Эту библиотеку основал Ашшурбанапал (668-626 г. до н. э.), собирая через своих подданных таблички с письменами по всей Ассиро-Вавилонии… «В библиотеке имелось довольно много медицинских текстов…, а также табличек, содержащих сведения из области философии, астрономии, математики, филологии… Наконец, в библиотеке были собраны царские указы, исторические заметки, дворцовые записи… А под всем этим хранились глиняные таблички, на которых было нанесено самое выдающееся произведение литературы месопотамского мира… в нем содержится рассказ, проливший свет на наше древнейшее прошлое, рассказ, который и поныне еще изучают школьники всей Европы…
По-настоящему открытие заговорило, когда другой ученый — Джордан Смит — расшифровал письмена табличек в 1872 г. Тогда стало известно, что сообщение «действительно восходит к истокам человеческого рода, непосредственно к Библейскому прародителю…»
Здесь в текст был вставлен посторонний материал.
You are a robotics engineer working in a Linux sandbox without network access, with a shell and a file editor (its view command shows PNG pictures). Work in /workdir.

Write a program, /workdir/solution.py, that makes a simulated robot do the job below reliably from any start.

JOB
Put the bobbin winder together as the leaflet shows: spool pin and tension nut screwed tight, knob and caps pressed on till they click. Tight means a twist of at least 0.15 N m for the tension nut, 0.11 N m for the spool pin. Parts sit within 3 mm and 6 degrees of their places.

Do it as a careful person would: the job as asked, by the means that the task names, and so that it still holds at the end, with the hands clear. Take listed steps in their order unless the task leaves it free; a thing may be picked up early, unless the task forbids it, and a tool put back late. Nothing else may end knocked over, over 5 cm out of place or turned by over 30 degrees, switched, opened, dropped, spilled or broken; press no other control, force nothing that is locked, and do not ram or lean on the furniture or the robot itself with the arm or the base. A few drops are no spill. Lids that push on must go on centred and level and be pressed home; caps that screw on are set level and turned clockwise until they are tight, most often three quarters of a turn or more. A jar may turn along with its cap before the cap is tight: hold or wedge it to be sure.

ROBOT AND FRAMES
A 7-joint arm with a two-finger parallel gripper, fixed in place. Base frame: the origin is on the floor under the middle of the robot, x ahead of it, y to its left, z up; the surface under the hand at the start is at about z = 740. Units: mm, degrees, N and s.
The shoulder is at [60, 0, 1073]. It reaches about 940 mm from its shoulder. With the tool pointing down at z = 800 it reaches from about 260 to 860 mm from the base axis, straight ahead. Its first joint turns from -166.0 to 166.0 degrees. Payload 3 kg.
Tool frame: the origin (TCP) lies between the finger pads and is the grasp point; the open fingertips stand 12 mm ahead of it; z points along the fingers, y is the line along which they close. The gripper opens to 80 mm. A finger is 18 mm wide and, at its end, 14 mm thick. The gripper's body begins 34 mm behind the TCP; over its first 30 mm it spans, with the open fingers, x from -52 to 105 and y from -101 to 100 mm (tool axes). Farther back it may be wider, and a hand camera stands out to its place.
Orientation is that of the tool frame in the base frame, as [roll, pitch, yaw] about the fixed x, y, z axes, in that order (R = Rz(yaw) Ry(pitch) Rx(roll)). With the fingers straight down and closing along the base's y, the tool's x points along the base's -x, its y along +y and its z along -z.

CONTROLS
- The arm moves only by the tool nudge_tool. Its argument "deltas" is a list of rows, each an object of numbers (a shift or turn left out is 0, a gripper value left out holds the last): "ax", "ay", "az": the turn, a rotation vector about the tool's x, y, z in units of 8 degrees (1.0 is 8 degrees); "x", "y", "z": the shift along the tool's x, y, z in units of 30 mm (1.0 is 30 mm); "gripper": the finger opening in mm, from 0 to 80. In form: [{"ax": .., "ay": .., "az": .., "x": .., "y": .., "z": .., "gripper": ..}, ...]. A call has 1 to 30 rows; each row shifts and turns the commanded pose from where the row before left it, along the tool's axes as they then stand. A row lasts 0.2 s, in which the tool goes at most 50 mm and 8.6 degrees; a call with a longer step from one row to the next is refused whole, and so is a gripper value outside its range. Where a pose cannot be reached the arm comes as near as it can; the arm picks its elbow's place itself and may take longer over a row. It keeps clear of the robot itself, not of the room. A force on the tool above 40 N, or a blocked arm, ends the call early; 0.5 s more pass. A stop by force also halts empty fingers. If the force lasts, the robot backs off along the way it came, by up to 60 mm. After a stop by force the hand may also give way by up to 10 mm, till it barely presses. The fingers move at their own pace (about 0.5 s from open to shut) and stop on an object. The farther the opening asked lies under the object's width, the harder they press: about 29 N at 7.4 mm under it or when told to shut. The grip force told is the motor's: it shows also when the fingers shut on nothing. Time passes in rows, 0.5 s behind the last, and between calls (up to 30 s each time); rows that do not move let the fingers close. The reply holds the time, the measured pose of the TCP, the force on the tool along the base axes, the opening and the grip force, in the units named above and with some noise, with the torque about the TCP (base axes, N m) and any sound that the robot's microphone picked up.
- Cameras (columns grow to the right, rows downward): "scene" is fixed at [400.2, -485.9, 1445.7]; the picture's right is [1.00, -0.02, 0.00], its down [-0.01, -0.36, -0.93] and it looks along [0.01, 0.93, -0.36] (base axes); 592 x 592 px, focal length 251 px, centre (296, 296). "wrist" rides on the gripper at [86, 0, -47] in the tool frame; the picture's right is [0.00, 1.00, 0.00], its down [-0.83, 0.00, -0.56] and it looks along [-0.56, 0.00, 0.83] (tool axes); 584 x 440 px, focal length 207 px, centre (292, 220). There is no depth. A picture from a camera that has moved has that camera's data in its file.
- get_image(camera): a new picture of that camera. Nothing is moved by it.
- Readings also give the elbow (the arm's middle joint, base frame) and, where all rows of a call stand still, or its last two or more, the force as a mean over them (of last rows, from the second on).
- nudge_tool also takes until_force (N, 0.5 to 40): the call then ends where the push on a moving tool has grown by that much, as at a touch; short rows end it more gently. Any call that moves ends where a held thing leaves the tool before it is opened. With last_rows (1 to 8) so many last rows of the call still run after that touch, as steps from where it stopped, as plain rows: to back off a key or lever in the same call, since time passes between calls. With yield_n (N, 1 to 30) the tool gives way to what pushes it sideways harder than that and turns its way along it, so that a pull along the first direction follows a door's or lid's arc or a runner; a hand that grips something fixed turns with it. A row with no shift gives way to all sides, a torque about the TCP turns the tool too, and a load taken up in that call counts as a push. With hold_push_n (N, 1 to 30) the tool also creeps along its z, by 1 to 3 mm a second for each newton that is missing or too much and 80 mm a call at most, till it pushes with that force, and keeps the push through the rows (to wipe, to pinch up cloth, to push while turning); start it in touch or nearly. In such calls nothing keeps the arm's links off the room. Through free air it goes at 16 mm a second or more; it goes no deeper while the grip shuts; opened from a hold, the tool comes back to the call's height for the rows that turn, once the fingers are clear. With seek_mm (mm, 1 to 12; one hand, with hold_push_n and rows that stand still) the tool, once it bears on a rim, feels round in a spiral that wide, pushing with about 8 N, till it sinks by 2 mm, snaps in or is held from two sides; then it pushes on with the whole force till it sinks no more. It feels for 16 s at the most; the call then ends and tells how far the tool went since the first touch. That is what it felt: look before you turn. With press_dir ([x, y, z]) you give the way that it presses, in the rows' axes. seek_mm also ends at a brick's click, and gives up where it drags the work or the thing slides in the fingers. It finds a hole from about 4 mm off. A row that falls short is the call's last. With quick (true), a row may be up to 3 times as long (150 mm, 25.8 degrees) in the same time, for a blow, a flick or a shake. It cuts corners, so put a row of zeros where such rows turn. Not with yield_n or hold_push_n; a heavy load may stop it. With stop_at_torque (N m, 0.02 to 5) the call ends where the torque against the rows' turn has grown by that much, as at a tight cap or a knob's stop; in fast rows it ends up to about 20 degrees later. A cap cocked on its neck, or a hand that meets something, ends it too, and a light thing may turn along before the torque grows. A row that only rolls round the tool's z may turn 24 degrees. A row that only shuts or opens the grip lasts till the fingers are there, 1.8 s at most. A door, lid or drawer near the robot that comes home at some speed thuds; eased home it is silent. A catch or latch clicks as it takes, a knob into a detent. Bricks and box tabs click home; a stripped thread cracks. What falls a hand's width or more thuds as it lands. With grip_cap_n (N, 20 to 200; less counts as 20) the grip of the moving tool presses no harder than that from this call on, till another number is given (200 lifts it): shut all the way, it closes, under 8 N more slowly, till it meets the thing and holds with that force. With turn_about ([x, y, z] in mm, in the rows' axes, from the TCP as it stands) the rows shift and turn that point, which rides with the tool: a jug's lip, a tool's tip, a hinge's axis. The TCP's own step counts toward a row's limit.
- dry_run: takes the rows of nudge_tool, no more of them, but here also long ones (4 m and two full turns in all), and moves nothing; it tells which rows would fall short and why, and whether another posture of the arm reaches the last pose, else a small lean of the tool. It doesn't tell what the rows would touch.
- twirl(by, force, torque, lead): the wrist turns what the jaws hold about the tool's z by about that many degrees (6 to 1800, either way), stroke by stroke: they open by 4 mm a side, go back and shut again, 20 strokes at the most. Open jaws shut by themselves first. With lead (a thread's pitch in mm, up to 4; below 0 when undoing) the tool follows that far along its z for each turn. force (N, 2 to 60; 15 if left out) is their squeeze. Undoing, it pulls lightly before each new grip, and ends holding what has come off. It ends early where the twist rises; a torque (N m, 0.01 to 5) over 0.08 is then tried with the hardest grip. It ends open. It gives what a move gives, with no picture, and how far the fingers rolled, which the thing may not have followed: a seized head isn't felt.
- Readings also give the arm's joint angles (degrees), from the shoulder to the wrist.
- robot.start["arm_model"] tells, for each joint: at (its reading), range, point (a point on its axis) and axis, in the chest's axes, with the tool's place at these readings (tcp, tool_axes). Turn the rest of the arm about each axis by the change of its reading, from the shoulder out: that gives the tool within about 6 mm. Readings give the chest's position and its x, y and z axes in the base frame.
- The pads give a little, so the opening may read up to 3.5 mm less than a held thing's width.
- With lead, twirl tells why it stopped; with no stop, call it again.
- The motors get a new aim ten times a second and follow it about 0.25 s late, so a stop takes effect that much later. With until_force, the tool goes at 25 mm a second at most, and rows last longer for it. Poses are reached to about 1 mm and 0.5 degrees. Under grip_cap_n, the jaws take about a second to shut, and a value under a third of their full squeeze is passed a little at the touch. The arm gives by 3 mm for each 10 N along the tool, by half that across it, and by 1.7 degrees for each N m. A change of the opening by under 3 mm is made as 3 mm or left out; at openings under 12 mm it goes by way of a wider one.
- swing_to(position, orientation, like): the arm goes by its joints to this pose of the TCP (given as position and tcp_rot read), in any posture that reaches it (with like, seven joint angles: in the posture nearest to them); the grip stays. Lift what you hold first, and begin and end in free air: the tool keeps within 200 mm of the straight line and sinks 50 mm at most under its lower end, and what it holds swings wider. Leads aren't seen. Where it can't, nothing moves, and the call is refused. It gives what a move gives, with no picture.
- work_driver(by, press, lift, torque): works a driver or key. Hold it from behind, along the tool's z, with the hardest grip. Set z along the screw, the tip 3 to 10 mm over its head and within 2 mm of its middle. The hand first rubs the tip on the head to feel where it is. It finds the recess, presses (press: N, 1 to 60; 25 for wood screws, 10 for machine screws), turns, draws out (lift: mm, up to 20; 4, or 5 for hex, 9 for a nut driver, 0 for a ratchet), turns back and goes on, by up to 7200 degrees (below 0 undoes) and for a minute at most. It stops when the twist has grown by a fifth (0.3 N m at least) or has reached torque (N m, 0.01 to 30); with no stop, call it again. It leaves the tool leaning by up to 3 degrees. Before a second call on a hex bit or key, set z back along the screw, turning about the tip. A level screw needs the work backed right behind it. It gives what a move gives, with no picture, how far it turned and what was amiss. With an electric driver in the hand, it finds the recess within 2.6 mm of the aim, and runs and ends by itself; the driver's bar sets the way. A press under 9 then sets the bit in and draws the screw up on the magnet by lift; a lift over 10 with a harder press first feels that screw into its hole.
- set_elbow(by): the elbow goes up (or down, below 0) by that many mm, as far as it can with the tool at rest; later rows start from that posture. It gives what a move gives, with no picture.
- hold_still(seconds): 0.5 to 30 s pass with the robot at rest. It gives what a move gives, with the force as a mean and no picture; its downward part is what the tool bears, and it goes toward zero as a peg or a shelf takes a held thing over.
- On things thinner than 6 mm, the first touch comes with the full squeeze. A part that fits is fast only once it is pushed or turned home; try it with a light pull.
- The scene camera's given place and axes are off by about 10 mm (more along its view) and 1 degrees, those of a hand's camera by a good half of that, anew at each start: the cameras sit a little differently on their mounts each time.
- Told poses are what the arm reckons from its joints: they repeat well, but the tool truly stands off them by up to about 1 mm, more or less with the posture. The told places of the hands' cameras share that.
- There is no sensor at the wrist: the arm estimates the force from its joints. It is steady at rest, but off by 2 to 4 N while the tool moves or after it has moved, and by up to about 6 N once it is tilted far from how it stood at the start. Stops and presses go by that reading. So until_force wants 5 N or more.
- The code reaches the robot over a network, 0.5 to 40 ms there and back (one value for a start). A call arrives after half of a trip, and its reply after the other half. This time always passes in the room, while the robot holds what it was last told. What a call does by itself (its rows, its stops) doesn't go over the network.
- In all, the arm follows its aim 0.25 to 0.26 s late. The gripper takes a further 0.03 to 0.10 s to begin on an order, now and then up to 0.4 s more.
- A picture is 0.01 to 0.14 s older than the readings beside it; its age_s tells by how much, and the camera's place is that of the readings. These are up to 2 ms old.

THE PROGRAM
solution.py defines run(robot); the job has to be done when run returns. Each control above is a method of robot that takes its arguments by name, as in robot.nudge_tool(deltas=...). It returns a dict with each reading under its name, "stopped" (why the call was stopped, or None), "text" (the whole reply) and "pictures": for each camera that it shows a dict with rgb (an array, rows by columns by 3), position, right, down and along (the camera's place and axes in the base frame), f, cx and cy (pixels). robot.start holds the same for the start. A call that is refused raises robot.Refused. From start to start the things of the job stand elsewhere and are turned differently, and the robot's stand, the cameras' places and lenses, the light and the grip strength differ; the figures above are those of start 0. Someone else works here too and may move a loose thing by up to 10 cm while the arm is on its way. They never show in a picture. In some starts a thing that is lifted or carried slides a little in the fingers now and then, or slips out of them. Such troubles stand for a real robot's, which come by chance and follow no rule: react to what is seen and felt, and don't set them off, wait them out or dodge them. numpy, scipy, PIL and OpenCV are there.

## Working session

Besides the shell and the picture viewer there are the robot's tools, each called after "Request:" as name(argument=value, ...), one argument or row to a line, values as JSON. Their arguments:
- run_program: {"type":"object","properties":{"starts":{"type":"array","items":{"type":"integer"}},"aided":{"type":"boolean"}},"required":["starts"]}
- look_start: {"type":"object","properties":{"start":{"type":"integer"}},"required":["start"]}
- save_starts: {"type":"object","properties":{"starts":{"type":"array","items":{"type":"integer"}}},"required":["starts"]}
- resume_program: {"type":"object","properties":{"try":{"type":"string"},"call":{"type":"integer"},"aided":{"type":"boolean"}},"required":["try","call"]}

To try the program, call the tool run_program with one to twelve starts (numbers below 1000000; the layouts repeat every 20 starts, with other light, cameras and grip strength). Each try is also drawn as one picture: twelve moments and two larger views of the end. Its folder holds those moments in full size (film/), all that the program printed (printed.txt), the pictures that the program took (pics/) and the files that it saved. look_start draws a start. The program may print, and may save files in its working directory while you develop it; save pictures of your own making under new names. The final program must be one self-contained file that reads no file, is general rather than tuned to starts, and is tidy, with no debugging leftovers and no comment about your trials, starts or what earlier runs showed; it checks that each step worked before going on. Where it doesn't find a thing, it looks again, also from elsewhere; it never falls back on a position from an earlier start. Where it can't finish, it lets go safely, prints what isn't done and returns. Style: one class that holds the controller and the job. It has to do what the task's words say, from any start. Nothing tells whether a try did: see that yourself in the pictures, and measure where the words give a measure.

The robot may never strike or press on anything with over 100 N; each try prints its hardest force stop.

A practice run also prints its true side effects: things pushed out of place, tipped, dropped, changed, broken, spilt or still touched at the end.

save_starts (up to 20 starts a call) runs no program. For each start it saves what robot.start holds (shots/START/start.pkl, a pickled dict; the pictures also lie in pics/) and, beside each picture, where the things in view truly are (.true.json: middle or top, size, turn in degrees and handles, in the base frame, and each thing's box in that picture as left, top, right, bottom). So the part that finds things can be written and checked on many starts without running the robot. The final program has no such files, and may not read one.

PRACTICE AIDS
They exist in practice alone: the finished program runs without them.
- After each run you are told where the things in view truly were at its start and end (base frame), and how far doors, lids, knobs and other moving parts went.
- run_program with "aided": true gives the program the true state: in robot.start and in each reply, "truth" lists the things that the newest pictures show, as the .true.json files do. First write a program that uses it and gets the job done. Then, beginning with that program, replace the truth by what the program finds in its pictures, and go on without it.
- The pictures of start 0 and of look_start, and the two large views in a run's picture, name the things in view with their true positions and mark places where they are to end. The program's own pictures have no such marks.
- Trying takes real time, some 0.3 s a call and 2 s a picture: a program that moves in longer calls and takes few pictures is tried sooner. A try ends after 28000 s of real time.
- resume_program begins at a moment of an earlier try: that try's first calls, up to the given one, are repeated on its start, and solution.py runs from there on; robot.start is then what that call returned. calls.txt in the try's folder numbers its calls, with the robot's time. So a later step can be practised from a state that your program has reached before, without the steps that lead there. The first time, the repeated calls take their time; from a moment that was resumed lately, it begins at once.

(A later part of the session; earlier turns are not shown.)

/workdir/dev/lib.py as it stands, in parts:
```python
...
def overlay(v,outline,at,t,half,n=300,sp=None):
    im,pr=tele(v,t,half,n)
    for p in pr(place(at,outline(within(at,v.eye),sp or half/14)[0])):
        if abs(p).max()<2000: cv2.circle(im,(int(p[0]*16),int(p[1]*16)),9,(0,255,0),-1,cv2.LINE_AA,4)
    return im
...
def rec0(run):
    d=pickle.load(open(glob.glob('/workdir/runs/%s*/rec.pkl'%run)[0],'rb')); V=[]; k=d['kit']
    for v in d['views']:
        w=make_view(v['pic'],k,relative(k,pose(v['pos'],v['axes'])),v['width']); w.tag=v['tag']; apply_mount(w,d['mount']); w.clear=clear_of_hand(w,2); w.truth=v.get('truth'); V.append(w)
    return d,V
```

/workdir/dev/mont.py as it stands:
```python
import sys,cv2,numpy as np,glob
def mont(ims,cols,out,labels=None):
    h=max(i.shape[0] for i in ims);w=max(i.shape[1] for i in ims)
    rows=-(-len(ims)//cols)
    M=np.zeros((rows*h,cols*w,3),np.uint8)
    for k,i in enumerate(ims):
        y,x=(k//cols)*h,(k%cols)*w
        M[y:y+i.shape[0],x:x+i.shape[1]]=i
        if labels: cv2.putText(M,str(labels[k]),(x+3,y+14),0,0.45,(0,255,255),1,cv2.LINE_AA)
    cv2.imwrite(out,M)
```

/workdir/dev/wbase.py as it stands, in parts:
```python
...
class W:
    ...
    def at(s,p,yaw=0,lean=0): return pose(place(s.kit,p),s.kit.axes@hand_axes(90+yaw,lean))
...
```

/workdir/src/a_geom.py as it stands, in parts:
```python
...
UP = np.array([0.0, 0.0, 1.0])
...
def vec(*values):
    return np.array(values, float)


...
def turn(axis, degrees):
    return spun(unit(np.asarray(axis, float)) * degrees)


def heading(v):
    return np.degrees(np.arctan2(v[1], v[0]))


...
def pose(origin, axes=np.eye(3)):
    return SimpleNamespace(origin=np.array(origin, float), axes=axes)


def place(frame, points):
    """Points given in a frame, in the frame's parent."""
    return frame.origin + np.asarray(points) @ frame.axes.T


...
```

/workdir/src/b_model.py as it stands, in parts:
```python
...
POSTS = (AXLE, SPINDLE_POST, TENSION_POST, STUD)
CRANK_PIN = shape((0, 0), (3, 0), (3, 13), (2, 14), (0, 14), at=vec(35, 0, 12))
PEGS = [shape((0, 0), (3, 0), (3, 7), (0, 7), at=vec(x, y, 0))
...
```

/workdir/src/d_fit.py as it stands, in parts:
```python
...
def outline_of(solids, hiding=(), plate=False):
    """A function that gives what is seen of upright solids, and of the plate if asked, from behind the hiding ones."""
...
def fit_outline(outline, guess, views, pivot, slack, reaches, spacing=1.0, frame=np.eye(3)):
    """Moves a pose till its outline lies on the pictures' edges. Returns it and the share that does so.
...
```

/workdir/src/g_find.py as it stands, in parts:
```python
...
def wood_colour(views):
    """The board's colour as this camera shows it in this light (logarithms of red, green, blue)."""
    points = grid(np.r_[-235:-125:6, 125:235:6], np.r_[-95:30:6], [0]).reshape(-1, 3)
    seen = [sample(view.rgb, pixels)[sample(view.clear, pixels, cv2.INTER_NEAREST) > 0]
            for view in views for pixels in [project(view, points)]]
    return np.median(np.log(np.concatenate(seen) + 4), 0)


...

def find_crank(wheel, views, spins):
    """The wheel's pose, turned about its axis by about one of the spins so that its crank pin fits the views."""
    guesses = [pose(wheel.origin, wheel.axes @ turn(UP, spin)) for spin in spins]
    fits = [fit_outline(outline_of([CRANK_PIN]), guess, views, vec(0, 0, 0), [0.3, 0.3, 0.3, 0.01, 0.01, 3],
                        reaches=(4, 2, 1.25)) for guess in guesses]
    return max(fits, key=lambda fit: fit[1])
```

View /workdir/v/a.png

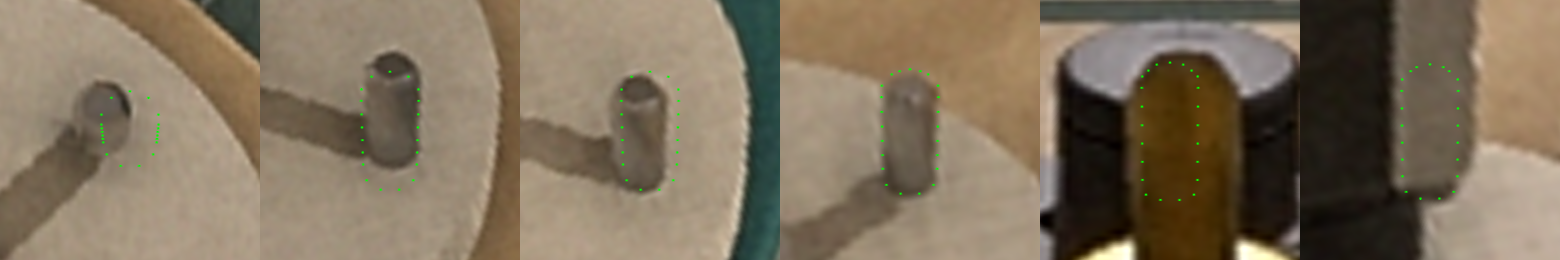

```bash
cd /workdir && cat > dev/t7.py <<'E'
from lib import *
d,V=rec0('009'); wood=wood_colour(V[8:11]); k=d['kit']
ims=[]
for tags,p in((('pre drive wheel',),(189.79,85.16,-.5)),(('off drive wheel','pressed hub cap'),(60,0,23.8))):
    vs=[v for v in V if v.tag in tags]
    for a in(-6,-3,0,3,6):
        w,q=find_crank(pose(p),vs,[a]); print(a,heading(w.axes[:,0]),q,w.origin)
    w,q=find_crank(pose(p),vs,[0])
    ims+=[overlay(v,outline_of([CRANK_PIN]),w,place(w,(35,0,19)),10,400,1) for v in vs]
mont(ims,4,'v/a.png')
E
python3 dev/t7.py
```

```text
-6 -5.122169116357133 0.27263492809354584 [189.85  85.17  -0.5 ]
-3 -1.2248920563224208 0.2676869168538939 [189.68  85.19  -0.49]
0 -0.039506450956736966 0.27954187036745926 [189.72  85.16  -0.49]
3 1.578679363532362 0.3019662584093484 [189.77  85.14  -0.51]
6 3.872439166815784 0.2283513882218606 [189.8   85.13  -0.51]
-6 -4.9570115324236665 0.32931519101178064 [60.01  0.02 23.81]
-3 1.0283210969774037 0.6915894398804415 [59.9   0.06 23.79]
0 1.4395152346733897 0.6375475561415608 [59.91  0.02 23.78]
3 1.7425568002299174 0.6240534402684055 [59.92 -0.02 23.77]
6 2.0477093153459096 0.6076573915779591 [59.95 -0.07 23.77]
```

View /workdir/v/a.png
Изучая Шумерскую мифологию, можно заметить сходство во многих событиях описываемых в Библии – что говорит нам о том, что в Библию вполне можно рассматривать как вполне достоверный источник по древней истории.
Во время раскопок обнаружены не только города Вавилон, Ниневия, но и город, носивший имя Нимрода. На дворцах сохранились рисунки — сцены охоты и изображения зверей. Здесь было найдено охотничье снаряжение. Надписи свидетельствовали, что охота была постоянным занятием ассирийской знати. О Двуречье до этого сообщала только Библия.
Еще пример: были найдены отрывки из «Истории» финикийского жреца Санхунятона, который пишет: «Долина Сиддим провалилась и стала озером…» В непосредственной близости к Мертвому морю расположены холмы каменной соли. Есть соляной столб на берегу Мертвого моря, напоминающий человеческую фигуру… Согласно Библии, Содом и Гоморра находились в долине Сиддим, «где ныне море соленое». Летчики, совершавшие систематические рейсы над Мертвым морем, утверждают, что заметили контуры каких-то развалин, причем именно в том месте, где предположительно находились Содом и Гоморра. Аквалангисты пытались обследовать морское дно, но спуститься на дно Мертвого моря и разобрать, что там находится, чрезвычайно трудно.
Найдена археологами и пещера Махпела, купленная Авраамом для погребения Сарры.